First, we're presented with the traditional "Four Questions," in which our attention is drawn to the minutiae of the Seder's rituals. We then move to the Four Children, each of whom is named and categorized by the question she poses. Finally, after all this interrogation, we get to the story of Exodus — only, in many traditional haggadot, we spend less time recounting the story than reading about a cohort of ancient rabbis parsing out the narrative's most esoteric and peripheral details. They ask, for example, "Were the plagues more severe at sea than on land?" One is tempted to answer that they're missing the point.

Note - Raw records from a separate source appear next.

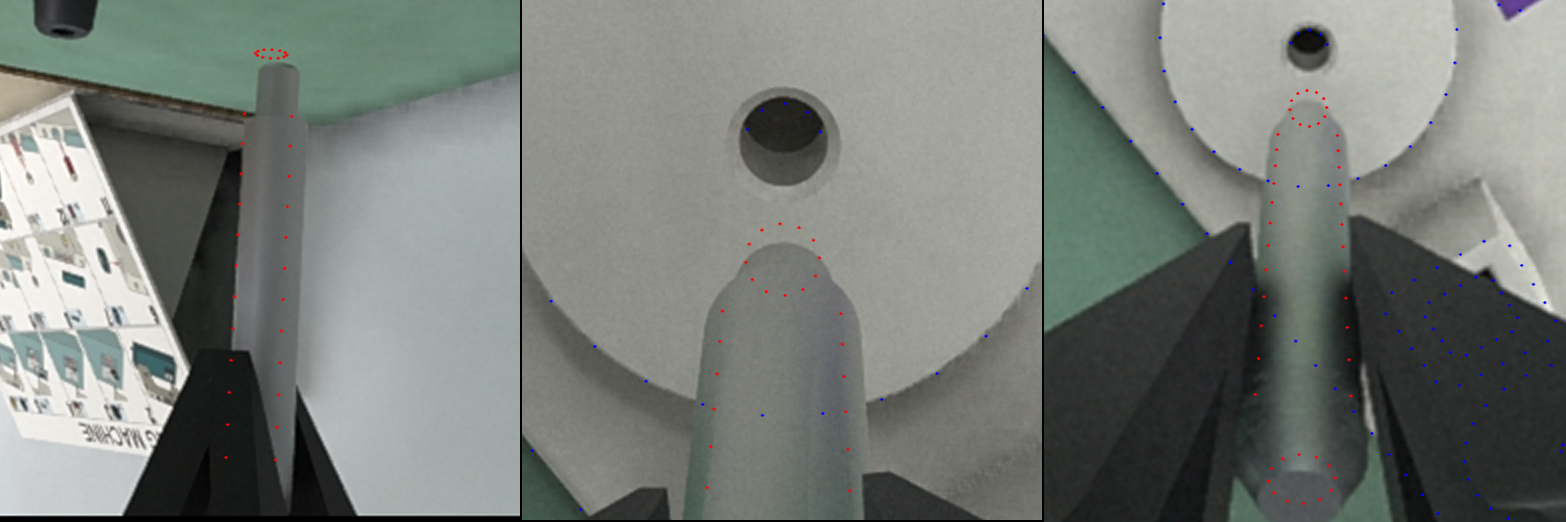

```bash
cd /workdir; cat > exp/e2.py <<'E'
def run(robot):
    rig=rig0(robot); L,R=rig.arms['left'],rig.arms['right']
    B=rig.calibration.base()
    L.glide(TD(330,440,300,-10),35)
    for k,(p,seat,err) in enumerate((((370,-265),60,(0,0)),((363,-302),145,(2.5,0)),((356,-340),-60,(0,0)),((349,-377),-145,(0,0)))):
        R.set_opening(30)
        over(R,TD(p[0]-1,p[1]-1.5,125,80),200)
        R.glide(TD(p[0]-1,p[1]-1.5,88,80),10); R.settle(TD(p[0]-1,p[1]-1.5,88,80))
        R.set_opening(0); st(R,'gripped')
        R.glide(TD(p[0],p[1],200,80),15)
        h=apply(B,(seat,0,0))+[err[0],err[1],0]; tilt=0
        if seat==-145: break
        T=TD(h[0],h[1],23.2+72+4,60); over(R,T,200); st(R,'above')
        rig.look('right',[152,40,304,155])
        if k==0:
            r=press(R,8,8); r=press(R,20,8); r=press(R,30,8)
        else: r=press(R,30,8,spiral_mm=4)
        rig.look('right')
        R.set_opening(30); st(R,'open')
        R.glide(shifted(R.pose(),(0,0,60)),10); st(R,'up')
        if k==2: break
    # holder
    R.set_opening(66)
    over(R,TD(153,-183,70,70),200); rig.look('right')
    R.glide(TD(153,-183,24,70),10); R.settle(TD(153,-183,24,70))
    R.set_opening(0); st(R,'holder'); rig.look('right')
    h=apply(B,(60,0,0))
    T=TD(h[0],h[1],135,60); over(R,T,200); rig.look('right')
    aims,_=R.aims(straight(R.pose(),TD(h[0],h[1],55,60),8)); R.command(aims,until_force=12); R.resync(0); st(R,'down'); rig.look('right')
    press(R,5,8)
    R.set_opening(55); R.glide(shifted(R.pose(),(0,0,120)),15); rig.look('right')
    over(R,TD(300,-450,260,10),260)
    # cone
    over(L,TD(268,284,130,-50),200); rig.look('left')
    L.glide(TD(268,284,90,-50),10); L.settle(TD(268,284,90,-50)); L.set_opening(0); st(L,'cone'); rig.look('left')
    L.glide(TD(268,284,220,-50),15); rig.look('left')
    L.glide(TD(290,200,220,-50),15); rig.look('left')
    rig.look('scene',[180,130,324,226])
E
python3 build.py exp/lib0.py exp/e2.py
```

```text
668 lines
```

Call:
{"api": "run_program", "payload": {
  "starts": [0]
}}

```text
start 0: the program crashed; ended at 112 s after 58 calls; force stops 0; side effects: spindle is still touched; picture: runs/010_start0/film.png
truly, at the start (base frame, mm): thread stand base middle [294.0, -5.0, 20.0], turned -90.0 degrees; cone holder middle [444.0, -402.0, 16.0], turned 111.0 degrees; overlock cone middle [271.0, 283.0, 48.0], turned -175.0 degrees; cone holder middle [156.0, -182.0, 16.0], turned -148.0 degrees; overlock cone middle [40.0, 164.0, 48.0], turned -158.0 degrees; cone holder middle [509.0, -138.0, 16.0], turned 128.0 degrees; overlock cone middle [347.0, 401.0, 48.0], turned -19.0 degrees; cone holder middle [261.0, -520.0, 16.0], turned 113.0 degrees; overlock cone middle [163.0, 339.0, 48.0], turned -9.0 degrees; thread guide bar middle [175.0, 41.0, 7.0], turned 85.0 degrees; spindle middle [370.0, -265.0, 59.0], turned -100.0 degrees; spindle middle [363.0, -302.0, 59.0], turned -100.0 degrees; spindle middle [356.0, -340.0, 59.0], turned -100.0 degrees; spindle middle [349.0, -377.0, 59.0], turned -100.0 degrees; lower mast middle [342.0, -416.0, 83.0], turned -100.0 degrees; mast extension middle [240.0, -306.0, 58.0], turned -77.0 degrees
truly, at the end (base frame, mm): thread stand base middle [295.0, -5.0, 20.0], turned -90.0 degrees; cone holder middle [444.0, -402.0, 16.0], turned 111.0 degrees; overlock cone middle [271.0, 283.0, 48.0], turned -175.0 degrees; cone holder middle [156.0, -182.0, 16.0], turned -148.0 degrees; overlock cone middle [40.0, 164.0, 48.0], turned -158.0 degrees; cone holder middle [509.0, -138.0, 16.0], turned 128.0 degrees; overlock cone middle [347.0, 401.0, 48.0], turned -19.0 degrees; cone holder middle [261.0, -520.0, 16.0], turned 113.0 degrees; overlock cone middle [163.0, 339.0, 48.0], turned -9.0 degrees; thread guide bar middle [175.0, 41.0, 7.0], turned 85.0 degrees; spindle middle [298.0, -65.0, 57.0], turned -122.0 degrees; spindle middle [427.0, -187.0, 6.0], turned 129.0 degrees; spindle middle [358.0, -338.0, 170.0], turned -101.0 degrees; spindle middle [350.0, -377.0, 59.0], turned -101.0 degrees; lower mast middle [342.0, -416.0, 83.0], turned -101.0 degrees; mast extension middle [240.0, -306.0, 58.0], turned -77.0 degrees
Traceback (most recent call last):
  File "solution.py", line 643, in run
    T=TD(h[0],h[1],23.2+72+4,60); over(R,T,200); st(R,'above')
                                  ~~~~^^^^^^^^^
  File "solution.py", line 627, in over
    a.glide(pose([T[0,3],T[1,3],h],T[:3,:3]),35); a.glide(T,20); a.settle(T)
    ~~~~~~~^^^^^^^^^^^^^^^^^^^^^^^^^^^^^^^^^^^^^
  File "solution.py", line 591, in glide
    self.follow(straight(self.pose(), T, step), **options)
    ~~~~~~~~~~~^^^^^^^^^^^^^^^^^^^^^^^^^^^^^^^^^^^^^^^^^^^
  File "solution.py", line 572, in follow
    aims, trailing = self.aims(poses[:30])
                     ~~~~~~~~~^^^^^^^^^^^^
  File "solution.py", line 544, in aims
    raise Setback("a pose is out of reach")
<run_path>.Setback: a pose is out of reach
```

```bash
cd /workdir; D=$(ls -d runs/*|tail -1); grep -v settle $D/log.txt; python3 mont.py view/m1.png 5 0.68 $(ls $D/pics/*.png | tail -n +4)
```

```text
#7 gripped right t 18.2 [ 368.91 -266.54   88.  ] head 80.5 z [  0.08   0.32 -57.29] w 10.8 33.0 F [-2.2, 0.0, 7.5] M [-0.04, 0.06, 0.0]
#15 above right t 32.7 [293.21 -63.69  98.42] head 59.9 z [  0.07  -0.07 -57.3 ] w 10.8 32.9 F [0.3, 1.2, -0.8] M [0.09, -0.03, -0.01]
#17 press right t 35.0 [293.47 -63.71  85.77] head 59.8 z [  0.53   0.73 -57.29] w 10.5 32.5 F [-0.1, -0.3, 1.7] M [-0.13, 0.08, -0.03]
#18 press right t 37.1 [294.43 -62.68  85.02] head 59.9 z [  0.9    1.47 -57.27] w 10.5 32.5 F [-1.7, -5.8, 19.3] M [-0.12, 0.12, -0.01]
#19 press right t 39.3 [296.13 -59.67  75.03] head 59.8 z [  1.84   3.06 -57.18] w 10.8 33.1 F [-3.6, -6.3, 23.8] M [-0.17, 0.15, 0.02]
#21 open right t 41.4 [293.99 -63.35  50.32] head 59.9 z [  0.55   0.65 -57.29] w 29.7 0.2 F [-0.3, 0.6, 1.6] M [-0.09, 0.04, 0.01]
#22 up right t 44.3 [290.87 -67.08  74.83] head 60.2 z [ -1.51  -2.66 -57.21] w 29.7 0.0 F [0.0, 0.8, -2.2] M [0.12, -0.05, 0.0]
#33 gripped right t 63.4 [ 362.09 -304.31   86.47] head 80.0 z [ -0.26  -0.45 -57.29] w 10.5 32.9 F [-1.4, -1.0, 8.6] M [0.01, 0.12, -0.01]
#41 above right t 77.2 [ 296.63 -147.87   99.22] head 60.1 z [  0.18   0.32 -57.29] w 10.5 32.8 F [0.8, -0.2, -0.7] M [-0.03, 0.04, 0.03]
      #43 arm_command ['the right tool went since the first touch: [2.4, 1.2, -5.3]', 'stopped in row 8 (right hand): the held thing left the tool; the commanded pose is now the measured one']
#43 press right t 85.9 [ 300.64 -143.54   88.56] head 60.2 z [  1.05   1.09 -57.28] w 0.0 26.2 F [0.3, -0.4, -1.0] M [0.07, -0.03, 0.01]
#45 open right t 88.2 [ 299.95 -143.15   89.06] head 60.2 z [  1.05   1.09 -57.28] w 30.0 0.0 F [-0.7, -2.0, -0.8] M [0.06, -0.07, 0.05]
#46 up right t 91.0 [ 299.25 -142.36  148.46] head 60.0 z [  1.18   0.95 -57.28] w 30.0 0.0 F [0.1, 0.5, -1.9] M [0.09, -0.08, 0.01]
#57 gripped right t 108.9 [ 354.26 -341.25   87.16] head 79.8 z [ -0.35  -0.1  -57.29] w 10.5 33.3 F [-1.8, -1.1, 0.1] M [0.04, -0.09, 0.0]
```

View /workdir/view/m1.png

So what's the deal? Why all these questions, so many of which strike us as irrelevant, if not actively dull? Maybe the rabbis had exhausted their supply of other, more interesting questions. Or maybe they're trying to teach us something about the nature of curiosity. As each of us walks through the story a human life — a narrative of love and loss, dreams and disappointment, seeking and stumbling — the meaning we make is a product of the questions we ask.

Perhaps the rabbis are asking us: Are you paying attention? Are you noticing each day in its particularity ("How is this night different from all other nights"), and are you absorbing meaning from those details ("But why do we eat maror?")? When, like the Four Children, we're confronted with a new situation, what attitudes and assumptions do we bring to bear? Do we consider how our disposition might shape the answers reflected back to us? And when we look back at a significant episode in our lives — a breakup, a graduation, a new job — from the perspective afforded by distance, are we able to uncover new details, and, with them, new dimensions of meaning? The endless recounting of Exodus is an invitation to curiosity: how would a new interpretation of my past alter my trajectory in the present?

At the end of the day, each of us is limited to one life. One story. But there is no limit to the questions we can ask that story, no end to the work of interpretation. And perhaps, like a dust-covered skeleton key, a hidden question can unlock a door you never knew existed — and suddenly, from this new vantage, everything you ever knew looks different.

Through questions, we get to shape our point of view. This is a radical proposition. Could it be our vision of freedom?